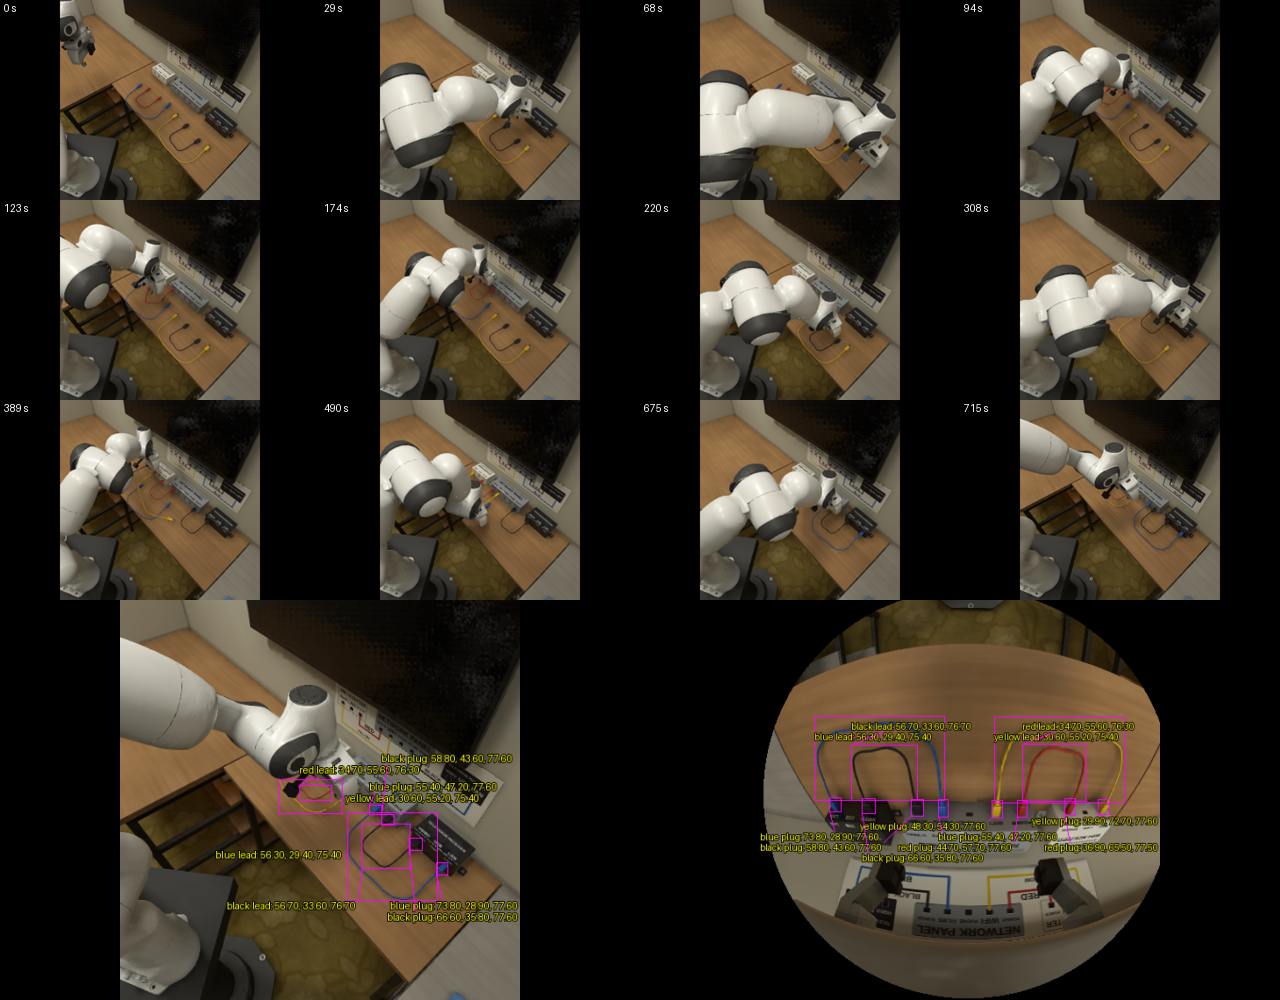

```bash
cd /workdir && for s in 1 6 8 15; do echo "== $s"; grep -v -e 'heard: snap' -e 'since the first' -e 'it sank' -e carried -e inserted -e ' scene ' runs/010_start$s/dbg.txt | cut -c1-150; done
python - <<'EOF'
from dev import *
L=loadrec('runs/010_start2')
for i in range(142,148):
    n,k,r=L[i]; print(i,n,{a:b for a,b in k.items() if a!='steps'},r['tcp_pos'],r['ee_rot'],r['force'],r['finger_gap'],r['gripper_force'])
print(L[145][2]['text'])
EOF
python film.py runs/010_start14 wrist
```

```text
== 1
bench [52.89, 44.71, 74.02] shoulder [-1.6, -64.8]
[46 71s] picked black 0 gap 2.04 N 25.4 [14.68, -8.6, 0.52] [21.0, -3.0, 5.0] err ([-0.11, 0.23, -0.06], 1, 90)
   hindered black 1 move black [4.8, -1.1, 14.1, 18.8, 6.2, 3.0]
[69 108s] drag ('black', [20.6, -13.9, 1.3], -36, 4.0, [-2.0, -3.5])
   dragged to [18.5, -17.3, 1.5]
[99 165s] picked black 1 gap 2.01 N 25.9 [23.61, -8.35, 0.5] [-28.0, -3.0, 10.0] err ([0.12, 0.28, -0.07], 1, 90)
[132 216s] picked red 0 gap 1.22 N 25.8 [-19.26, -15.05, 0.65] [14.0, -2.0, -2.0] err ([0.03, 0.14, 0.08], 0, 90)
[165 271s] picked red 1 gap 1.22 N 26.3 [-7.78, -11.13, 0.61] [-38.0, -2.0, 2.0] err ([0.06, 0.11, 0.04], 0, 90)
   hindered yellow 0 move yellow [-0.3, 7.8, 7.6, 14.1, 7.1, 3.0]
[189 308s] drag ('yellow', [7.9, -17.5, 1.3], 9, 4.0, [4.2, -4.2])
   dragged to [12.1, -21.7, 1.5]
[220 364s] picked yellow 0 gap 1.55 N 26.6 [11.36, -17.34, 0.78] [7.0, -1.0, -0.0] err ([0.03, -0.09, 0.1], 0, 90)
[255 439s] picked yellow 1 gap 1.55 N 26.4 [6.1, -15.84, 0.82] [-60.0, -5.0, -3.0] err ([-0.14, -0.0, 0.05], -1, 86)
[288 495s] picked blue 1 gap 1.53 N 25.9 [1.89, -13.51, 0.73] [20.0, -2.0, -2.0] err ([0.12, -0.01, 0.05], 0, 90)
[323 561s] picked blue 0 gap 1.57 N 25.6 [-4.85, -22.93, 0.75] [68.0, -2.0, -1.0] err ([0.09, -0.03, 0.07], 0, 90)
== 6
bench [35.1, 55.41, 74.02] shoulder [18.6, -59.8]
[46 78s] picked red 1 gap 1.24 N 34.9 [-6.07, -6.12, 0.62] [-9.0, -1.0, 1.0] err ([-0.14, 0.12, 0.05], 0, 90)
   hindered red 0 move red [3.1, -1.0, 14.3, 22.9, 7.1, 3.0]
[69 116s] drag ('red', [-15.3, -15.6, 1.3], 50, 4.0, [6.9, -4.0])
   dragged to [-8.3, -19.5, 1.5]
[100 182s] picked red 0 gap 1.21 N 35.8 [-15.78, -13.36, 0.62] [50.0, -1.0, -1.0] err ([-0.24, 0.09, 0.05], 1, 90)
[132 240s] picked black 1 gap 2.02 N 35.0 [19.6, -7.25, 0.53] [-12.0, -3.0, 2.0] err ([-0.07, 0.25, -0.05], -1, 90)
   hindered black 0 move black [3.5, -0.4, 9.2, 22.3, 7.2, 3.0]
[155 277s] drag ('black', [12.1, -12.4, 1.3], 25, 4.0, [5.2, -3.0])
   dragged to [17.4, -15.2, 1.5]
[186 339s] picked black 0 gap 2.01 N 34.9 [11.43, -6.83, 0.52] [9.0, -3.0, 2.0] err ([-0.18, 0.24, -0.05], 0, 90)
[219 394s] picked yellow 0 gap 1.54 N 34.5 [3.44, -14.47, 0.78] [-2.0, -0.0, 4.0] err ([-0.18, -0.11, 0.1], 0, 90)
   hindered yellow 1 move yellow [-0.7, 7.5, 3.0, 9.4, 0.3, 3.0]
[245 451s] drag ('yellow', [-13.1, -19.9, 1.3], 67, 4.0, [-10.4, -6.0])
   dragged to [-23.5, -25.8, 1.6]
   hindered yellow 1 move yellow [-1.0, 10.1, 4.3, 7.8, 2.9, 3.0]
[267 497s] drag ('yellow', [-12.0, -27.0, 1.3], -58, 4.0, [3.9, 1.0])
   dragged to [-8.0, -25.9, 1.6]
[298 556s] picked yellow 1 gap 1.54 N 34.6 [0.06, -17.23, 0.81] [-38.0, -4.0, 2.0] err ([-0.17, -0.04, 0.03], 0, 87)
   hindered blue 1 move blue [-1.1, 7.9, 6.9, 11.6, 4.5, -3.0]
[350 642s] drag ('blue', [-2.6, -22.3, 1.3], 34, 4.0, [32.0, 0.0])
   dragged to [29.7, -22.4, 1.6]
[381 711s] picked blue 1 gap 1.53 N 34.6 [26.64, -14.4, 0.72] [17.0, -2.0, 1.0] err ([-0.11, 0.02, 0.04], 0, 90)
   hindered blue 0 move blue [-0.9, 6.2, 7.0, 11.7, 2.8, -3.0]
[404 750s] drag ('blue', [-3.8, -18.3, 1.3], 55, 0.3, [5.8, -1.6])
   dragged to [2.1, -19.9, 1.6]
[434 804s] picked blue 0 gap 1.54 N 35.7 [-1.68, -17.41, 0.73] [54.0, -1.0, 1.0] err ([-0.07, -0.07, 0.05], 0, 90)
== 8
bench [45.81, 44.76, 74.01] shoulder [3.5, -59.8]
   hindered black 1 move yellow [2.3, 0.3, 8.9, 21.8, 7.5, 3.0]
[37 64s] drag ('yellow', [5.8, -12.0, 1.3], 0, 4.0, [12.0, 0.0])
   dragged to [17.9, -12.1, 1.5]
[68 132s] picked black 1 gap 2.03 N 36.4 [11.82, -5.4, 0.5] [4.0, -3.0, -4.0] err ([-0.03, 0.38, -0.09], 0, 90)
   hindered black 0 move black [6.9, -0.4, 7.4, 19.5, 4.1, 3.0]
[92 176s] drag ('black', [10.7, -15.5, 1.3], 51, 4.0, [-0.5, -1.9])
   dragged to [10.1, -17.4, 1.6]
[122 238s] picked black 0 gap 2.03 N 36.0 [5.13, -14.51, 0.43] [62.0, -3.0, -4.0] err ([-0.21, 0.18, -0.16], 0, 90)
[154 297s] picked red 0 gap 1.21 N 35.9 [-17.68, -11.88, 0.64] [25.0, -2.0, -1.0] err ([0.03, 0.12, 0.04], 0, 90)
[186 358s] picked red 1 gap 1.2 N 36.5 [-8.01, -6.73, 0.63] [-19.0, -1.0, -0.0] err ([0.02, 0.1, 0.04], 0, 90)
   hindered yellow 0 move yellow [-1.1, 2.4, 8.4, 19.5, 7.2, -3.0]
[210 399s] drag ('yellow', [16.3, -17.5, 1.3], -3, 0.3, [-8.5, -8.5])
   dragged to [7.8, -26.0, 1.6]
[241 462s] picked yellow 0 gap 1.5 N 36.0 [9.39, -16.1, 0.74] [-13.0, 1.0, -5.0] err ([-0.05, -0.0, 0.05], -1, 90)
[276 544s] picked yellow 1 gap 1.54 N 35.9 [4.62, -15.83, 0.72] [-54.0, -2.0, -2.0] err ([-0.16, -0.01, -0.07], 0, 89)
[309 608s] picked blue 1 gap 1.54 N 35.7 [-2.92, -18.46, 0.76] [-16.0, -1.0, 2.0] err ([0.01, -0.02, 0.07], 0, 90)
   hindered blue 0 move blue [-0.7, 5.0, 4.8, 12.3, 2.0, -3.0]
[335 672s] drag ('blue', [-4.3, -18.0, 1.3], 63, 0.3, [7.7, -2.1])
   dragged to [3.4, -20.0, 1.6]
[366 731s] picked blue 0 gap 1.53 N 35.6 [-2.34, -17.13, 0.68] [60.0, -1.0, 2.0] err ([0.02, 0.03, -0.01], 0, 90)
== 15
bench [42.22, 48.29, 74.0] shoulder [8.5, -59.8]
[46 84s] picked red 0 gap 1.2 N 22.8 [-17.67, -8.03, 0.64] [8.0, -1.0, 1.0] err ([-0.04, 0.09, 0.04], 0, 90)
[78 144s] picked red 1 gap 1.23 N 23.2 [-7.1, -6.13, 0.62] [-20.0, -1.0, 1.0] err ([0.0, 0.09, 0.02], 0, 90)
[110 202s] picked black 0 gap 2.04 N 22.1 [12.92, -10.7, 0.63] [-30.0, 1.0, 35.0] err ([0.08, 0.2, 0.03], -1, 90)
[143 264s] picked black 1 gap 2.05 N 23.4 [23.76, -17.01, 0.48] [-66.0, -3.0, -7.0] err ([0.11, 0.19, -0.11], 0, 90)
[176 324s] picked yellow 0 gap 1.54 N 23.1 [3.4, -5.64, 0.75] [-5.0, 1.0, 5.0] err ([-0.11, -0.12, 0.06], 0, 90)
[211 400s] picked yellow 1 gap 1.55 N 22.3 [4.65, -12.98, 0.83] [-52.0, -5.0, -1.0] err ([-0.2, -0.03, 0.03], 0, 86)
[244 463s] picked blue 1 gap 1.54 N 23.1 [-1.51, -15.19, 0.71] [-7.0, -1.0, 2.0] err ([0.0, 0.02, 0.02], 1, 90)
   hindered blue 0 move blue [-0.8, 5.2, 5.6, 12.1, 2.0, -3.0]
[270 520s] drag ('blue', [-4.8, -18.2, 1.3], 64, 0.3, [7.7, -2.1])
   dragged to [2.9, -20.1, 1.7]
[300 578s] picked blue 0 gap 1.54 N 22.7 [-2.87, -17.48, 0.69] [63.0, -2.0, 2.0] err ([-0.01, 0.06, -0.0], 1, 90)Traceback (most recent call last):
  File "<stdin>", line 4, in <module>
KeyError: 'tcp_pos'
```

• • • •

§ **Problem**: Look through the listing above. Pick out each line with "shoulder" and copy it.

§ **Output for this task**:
bench [52.89, 44.71, 74.02] shoulder [-1.6, -64.8]
bench [35.1, 55.41, 74.02] shoulder [18.6, -59.8]
bench [45.81, 44.76, 74.01] shoulder [3.5, -59.8]
bench [42.22, 48.29, 74.0] shoulder [8.5, -59.8]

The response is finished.